Worried The Boys Will Fumble the Finale? 5 Reasons the Ending Can Still Deliver
The clock is ticking: in just days, The Boys caps Season 5 on Prime Video, tasked with wrangling a season’s worth of loose ends. Can it stick the landing in a finale-obsessed era?
We are days away from The Boys Season 5 finale, and yeah, the show has a lot of threads dangling. There are still a ton of characters on the board, the urgency has zig-zagged when you want it sprinting, and the last episode is clocking in at about 65 minutes. That is not a lot of runway for a series that loves to juggle chainsaws. So if you’re heading into the end expecting chaos or disappointment, I get it. But there are legit reasons to think this thing can still stick the landing.
Spoilers for The Boys Season 5 through episode 7 below.
The finale trailer finally focuses on the right fights
The season’s pacing has been wobbly, bouncing from one Homelander takedown plan to another while sending Billy Butcher on a morality bender that’s been, let’s say, complicated. The new finale trailer (the one doing the rounds via Rotten Tomatoes TV) looks like a course-correction. It puts Butcher’s supe-killing virus and his full-on genocidal endgame front and center, lines up The Boys against Homelander and what’s left of the now-disbanded Seven, and makes sure key players like Ashley and Ryan aren’t lost in the shuffle. In other words, the biggest arcs are accounted for, and the spotlight is exactly where it should be: Homelander vs. Butcher, with a world-ending pathogen on the table.
V1 Homelander is a nightmare scenario
If a finale needs one thing, it’s stakes you can feel. Season 5 delivered that the minute Homelander juiced up in episode 6. The show has barely shown off his upgraded skill set, but the glimpses are nasty: stronger heat vision, faster reflexes, more raw force. He’s now the top of the food chain by a mile, which is exactly the dynamic you want rolling into the last showdown. Be honest: it’s hard to map a clean path where the heroes beat him. That discomfort is the point. And if you haven’t been tracking every acronym this season, the show’s effectively labeling this state as V1 Homelander — the upgraded, even-more-unkillable version.

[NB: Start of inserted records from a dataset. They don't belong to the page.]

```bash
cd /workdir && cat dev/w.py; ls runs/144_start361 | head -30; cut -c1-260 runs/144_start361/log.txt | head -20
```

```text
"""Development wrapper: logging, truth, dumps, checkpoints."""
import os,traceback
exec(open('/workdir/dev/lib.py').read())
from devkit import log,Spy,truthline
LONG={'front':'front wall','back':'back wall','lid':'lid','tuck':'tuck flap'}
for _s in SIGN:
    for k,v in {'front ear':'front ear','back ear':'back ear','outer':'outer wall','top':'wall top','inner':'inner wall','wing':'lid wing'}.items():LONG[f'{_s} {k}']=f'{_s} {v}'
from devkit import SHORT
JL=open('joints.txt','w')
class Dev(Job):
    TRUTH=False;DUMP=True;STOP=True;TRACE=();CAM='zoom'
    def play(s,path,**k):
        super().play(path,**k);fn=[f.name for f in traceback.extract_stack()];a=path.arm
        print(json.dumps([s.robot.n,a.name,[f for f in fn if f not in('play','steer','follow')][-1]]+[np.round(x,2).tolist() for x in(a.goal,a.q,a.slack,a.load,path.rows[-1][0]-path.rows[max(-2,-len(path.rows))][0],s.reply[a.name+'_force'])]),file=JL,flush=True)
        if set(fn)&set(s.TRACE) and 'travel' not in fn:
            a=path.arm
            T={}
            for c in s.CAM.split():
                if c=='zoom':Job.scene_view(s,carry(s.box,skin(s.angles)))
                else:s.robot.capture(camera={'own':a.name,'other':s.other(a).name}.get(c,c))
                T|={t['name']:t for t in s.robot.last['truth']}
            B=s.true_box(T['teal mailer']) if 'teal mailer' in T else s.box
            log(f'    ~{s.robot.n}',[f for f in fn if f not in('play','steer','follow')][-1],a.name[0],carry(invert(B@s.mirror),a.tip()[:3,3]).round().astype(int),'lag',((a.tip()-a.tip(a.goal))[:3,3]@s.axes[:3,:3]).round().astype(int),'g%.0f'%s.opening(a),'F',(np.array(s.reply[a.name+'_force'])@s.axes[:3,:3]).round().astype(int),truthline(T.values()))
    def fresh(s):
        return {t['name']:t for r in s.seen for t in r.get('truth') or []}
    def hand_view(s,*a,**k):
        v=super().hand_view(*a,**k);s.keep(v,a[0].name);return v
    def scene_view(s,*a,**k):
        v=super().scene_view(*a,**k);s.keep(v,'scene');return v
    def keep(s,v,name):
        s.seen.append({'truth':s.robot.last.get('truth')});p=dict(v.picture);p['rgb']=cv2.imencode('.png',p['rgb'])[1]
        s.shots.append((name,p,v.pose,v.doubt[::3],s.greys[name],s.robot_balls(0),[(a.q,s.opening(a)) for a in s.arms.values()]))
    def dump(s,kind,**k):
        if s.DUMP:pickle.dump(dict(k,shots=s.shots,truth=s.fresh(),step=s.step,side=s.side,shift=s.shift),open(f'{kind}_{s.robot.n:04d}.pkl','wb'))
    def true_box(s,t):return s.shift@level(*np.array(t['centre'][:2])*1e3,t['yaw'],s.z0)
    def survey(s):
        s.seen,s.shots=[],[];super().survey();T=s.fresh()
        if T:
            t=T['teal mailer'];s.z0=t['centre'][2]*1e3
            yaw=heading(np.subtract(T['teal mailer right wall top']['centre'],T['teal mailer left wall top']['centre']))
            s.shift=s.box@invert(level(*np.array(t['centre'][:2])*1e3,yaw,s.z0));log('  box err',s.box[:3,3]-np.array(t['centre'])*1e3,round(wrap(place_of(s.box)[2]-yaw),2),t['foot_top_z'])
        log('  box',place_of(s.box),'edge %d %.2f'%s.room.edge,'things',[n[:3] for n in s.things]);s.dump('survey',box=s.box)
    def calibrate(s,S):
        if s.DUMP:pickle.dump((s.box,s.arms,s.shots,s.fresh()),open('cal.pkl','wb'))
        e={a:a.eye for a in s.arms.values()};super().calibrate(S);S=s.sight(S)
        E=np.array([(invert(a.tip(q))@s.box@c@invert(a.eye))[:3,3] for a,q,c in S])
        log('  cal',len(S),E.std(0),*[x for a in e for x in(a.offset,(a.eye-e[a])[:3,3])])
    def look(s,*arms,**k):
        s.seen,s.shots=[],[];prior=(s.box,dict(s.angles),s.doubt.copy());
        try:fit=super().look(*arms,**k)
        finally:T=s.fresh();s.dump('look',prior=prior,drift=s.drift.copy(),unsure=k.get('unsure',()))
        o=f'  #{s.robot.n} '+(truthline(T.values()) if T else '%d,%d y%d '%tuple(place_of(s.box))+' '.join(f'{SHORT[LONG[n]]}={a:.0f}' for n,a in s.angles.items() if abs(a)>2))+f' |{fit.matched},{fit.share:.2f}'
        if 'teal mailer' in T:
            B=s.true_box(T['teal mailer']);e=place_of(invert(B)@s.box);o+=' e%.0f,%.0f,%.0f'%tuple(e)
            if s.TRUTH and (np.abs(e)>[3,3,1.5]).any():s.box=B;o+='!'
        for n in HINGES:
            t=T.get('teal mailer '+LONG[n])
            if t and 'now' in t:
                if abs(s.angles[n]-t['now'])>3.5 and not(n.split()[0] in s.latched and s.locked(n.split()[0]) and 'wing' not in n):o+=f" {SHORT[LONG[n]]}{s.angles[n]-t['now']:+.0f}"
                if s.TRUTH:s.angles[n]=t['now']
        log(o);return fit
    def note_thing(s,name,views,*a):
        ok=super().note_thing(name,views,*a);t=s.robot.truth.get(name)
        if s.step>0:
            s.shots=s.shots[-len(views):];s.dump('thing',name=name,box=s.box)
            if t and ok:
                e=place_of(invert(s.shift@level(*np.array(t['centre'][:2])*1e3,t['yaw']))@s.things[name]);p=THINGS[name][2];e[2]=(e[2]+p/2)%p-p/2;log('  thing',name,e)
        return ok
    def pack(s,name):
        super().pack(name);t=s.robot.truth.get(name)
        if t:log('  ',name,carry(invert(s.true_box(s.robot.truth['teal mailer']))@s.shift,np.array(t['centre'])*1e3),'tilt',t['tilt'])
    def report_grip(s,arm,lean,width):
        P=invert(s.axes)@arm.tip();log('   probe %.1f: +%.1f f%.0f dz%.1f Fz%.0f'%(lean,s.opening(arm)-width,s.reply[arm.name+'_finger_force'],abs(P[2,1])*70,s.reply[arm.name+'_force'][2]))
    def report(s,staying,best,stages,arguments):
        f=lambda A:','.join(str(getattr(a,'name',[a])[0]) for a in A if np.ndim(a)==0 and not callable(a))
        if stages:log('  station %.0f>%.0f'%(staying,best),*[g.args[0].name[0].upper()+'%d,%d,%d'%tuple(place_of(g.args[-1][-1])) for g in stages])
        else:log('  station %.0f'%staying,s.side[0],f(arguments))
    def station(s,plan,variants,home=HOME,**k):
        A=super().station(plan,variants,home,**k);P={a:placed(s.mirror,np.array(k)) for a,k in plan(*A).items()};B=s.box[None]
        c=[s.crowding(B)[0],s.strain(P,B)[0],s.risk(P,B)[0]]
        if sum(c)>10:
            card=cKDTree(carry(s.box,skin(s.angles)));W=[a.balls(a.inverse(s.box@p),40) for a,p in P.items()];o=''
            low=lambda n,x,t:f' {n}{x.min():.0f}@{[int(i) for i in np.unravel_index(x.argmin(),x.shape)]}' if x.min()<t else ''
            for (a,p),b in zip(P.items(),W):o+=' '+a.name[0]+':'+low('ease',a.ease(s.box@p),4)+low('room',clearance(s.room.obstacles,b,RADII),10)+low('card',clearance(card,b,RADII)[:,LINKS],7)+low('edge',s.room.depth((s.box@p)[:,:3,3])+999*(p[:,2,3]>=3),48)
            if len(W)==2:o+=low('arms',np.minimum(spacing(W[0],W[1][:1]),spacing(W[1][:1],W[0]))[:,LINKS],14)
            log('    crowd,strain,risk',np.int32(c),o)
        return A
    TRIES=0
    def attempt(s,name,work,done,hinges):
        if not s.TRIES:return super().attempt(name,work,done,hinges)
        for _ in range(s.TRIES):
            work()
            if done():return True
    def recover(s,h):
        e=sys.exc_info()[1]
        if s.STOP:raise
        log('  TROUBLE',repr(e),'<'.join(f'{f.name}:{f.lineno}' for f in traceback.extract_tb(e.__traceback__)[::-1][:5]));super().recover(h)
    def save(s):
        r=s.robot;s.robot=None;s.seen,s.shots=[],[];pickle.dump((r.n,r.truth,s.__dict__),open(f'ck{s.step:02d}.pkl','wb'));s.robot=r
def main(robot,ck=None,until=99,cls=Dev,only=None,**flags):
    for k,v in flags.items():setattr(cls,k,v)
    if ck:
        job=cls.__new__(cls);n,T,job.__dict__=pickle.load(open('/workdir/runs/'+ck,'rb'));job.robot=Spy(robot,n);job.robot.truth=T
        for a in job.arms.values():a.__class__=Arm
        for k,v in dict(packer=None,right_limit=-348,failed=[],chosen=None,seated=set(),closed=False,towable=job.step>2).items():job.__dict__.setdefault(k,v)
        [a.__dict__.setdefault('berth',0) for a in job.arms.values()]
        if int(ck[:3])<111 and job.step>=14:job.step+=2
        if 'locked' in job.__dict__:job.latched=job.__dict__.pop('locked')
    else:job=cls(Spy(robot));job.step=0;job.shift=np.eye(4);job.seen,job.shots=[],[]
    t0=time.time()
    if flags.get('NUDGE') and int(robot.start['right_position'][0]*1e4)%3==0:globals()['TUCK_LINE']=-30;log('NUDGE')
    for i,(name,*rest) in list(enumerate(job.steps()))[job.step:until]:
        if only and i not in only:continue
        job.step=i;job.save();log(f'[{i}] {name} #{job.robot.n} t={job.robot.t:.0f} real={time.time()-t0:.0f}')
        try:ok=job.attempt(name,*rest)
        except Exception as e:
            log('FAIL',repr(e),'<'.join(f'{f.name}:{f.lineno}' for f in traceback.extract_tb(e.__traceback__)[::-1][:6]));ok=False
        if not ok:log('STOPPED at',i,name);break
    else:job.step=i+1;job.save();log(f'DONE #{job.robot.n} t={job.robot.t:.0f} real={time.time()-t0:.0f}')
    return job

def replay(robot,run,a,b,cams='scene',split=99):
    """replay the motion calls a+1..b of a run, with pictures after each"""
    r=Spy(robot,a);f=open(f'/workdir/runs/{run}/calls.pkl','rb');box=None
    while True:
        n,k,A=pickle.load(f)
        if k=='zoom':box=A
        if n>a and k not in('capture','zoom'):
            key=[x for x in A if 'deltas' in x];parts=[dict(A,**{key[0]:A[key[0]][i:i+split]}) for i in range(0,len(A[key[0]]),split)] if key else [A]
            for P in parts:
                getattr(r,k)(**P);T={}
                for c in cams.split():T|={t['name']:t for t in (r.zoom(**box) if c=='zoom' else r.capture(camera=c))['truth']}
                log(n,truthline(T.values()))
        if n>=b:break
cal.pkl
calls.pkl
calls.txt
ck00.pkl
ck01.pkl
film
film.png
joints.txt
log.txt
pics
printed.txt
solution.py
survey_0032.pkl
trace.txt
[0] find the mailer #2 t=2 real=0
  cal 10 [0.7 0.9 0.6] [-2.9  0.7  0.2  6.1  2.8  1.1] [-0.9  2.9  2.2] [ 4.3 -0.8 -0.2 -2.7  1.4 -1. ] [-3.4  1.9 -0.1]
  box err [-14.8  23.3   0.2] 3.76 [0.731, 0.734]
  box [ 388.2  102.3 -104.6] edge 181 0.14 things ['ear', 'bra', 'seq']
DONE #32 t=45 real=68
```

Season 5 has been nailing the important stuff
There’s plenty to nitpick this year, but the big beats? The show is actually landing them. Season 5 started handing out farewells early, and the deaths we’ve gotten — from A-Train’s sacrifice to Frenchie’s recent exit — have been brutal in a way that fits these characters, not just shock-for-shock’s-sake. That tells me the writers know who these people are and care about where they end up. On top of that, the season keeps finding moments that feel like The Boys at its core, like M.M.’s speech about hope last week. The emotional spine is intact, and the cast is swinging for the fences. That usually carries through to a finale, even when time is tight.
The show knows the ending is a minefield
The Boys has been openly poking at the idea that no ending can satisfy everyone, and it’s done it more than once this season. Normally, I’d call that a red flag, but here it reads like awareness rather than hedging. You can’t fix a problem you don’t know you have, and the meta nods suggest the team understands exactly how tough it is to wrap this story up. If nothing else, it means the choices in the finale are considered, not accidental — which ups the odds of a smart surprise rather than a messy fizzle.
Eric Kripke has closed a story before — and well
If you need a confidence boost, look at Kripke’s track record. Supernatural Season 5’s finale, 'Swan Song,' is still the top-rated episode of that show on IMDb. It was designed as an ending — the ending — and it works as one, full stop. Emotional, character-forward, with the kind of action you want from a sendoff. Yes, Supernatural kept going afterward, but that doesn’t change what Kripke pulled off there. Given how many Supernatural cameos and winks The Boys has baked into this season, it’s hard not to see that as a flex: he’s done this before, and he knows how to land it.
Bottom line: 65 minutes won’t clear every plate on the table, and I’m not expecting perfection. But the pieces in play — a sharpened focus, an unstoppable villain, character beats that actually hit, a creative team that knows the risks, and a showrunner with a proven endgame — are the right pieces. Cautious optimism feels earned.
How are you feeling heading into the finale: hopeful, dreading it, or both?